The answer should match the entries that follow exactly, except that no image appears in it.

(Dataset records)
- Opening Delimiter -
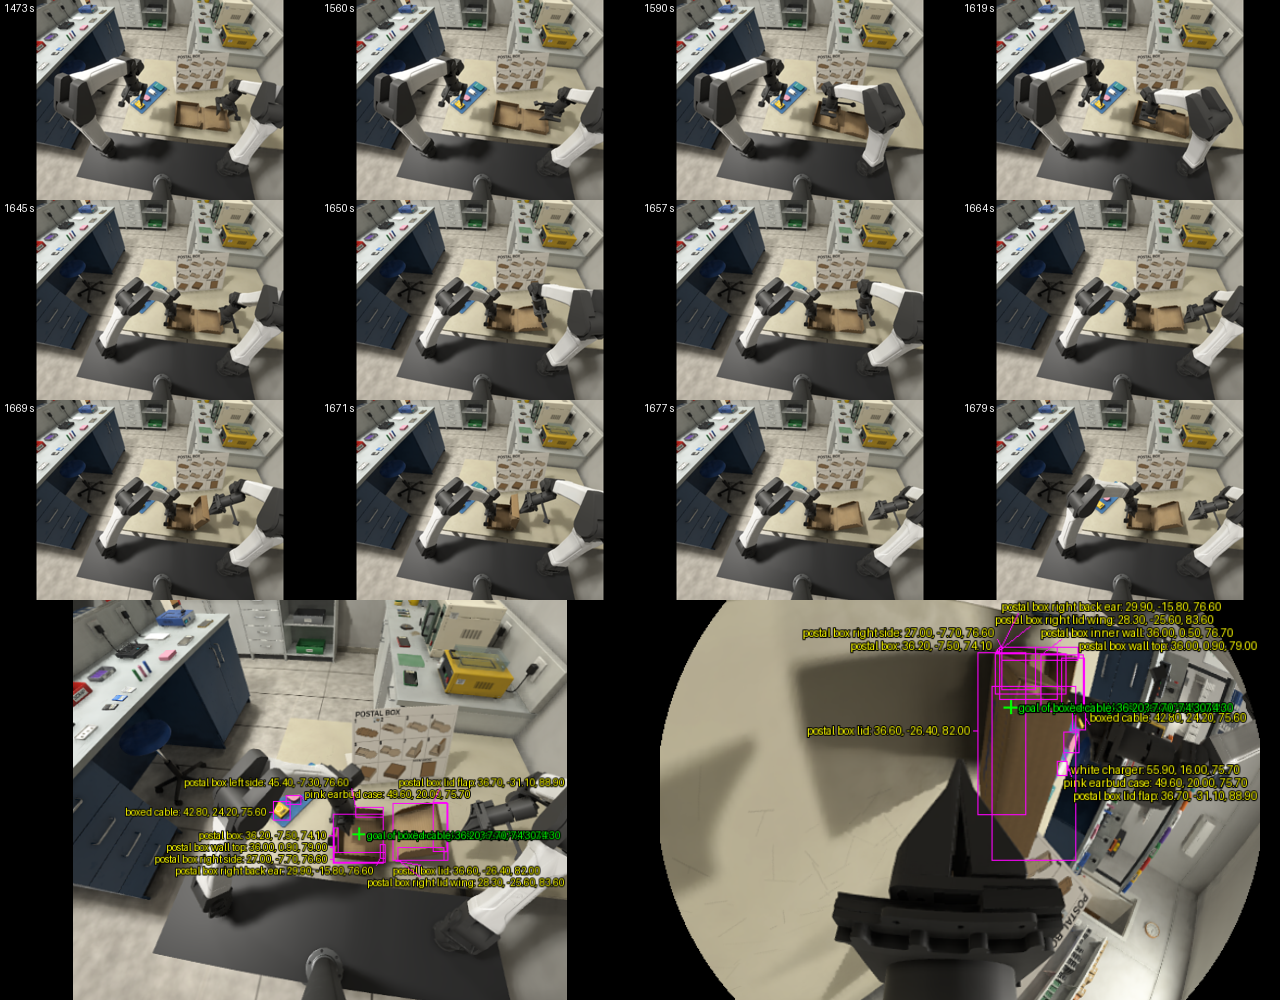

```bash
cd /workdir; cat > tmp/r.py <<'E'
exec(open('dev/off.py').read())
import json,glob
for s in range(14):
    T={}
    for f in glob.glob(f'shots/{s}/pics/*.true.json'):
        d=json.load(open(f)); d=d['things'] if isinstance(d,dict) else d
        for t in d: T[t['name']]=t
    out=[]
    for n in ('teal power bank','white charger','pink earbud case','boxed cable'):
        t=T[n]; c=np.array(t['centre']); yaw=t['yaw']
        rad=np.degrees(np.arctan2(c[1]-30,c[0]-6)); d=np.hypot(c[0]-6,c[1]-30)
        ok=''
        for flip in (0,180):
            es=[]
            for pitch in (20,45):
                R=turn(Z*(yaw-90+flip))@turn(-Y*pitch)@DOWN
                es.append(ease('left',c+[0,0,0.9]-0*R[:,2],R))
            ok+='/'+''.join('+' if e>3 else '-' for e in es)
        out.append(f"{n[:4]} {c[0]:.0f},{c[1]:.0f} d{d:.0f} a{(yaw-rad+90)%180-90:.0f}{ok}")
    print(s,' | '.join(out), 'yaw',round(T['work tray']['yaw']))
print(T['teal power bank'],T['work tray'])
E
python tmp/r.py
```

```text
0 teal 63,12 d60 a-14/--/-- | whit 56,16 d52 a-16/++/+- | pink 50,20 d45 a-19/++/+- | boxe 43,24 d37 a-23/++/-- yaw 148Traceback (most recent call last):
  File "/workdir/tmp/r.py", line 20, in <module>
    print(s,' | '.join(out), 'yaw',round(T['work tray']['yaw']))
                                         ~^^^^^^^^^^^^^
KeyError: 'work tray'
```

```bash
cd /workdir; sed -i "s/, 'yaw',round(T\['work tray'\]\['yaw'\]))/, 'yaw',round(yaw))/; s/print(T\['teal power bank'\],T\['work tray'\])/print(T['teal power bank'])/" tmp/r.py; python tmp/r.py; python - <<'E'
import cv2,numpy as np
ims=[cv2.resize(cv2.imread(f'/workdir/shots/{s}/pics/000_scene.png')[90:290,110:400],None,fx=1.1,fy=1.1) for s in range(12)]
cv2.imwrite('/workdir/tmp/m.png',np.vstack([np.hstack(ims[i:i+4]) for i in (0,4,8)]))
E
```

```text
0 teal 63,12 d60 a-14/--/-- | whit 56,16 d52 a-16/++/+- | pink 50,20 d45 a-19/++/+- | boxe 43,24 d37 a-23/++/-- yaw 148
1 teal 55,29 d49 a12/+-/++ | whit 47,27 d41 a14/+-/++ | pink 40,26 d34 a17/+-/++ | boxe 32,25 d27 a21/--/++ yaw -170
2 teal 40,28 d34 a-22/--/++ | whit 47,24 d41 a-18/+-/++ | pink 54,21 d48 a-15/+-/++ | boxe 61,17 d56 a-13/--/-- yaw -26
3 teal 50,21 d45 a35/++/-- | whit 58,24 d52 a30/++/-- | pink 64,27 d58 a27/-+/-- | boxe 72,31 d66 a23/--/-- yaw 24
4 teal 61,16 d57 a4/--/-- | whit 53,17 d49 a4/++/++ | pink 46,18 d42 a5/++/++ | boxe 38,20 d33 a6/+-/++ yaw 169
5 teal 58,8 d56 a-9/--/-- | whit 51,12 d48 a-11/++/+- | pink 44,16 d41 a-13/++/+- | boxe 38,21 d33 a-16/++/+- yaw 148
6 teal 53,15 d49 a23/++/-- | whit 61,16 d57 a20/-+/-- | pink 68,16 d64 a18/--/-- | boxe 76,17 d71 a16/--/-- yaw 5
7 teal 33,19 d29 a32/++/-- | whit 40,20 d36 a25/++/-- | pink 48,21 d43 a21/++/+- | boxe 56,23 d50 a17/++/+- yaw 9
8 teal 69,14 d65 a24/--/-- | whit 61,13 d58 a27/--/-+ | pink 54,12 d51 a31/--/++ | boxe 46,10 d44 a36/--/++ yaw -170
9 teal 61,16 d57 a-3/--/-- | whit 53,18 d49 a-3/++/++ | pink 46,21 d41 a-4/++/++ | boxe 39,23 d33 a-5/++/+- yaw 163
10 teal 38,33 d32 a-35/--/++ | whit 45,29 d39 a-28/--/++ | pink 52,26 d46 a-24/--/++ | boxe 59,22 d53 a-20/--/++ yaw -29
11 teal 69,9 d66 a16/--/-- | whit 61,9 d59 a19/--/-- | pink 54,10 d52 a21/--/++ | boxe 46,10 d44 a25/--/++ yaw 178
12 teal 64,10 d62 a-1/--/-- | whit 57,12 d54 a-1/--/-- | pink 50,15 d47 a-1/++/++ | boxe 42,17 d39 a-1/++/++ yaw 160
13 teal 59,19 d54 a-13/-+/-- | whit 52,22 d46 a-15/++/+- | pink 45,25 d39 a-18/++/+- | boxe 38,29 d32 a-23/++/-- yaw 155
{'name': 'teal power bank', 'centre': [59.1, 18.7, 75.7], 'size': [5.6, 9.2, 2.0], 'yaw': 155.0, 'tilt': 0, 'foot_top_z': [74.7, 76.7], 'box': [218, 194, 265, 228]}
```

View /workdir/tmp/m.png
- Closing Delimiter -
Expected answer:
```bash
cd /workdir; cat > tmp/r.py <<'E'
exec(open('dev/off.py').read())
import json,glob
for s in range(14):
    T={}
    for f in glob.glob(f'shots/{s}/pics/*.true.json'):
        d=json.load(open(f)); d=d['things'] if isinstance(d,dict) else d
        for t in d: T[t['name']]=t
    out=[]
    for n in ('teal power bank','white charger','pink earbud case','boxed cable'):
        t=T[n]; c=np.array(t['centre']); yaw=t['yaw']
        rad=np.degrees(np.arctan2(c[1]-30,c[0]-6)); d=np.hypot(c[0]-6,c[1]-30)
        ok=''
        for flip in (0,180):
            es=[]
            for pitch in (20,45):
                R=turn(Z*(yaw-90+flip))@turn(-Y*pitch)@DOWN
                es.append(ease('left',c+[0,0,0.9]-0*R[:,2],R))
            ok+='/'+''.join('+' if e>3 else '-' for e in es)
        out.append(f"{n[:4]} {c[0]:.0f},{c[1]:.0f} d{d:.0f} a{(yaw-rad+90)%180-90:.0f}{ok}")
    print(s,' | '.join(out), 'yaw',round(T['work tray']['yaw']))
print(T['teal power bank'],T['work tray'])
E
python tmp/r.py
```

```text
0 teal 63,12 d60 a-14/--/-- | whit 56,16 d52 a-16/++/+- | pink 50,20 d45 a-19/++/+- | boxe 43,24 d37 a-23/++/-- yaw 148Traceback (most recent call last):
  File "/workdir/tmp/r.py", line 20, in <module>
    print(s,' | '.join(out), 'yaw',round(T['work tray']['yaw']))
                                         ~^^^^^^^^^^^^^
KeyError: 'work tray'
```

```bash
cd /workdir; sed -i "s/, 'yaw',round(T\['work tray'\]\['yaw'\]))/, 'yaw',round(yaw))/; s/print(T\['teal power bank'\],T\['work tray'\])/print(T['teal power bank'])/" tmp/r.py; python tmp/r.py; python - <<'E'
import cv2,numpy as np
ims=[cv2.resize(cv2.imread(f'/workdir/shots/{s}/pics/000_scene.png')[90:290,110:400],None,fx=1.1,fy=1.1) for s in range(12)]
cv2.imwrite('/workdir/tmp/m.png',np.vstack([np.hstack(ims[i:i+4]) for i in (0,4,8)]))
E
```

```text
0 teal 63,12 d60 a-14/--/-- | whit 56,16 d52 a-16/++/+- | pink 50,20 d45 a-19/++/+- | boxe 43,24 d37 a-23/++/-- yaw 148
1 teal 55,29 d49 a12/+-/++ | whit 47,27 d41 a14/+-/++ | pink 40,26 d34 a17/+-/++ | boxe 32,25 d27 a21/--/++ yaw -170
2 teal 40,28 d34 a-22/--/++ | whit 47,24 d41 a-18/+-/++ | pink 54,21 d48 a-15/+-/++ | boxe 61,17 d56 a-13/--/-- yaw -26
3 teal 50,21 d45 a35/++/-- | whit 58,24 d52 a30/++/-- | pink 64,27 d58 a27/-+/-- | boxe 72,31 d66 a23/--/-- yaw 24
4 teal 61,16 d57 a4/--/-- | whit 53,17 d49 a4/++/++ | pink 46,18 d42 a5/++/++ | boxe 38,20 d33 a6/+-/++ yaw 169
5 teal 58,8 d56 a-9/--/-- | whit 51,12 d48 a-11/++/+- | pink 44,16 d41 a-13/++/+- | boxe 38,21 d33 a-16/++/+- yaw 148
6 teal 53,15 d49 a23/++/-- | whit 61,16 d57 a20/-+/-- | pink 68,16 d64 a18/--/-- | boxe 76,17 d71 a16/--/-- yaw 5
7 teal 33,19 d29 a32/++/-- | whit 40,20 d36 a25/++/-- | pink 48,21 d43 a21/++/+- | boxe 56,23 d50 a17/++/+- yaw 9
8 teal 69,14 d65 a24/--/-- | whit 61,13 d58 a27/--/-+ | pink 54,12 d51 a31/--/++ | boxe 46,10 d44 a36/--/++ yaw -170
9 teal 61,16 d57 a-3/--/-- | whit 53,18 d49 a-3/++/++ | pink 46,21 d41 a-4/++/++ | boxe 39,23 d33 a-5/++/+- yaw 163
10 teal 38,33 d32 a-35/--/++ | whit 45,29 d39 a-28/--/++ | pink 52,26 d46 a-24/--/++ | boxe 59,22 d53 a-20/--/++ yaw -29
11 teal 69,9 d66 a16/--/-- | whit 61,9 d59 a19/--/-- | pink 54,10 d52 a21/--/++ | boxe 46,10 d44 a25/--/++ yaw 178
12 teal 64,10 d62 a-1/--/-- | whit 57,12 d54 a-1/--/-- | pink 50,15 d47 a-1/++/++ | boxe 42,17 d39 a-1/++/++ yaw 160
13 teal 59,19 d54 a-13/-+/-- | whit 52,22 d46 a-15/++/+- | pink 45,25 d39 a-18/++/+- | boxe 38,29 d32 a-23/++/-- yaw 155
{'name': 'teal power bank', 'centre': [59.1, 18.7, 75.7], 'size': [5.6, 9.2, 2.0], 'yaw': 155.0, 'tilt': 0, 'foot_top_z': [74.7, 76.7], 'box': [218, 194, 265, 228]}
```

View /workdir/tmp/m.png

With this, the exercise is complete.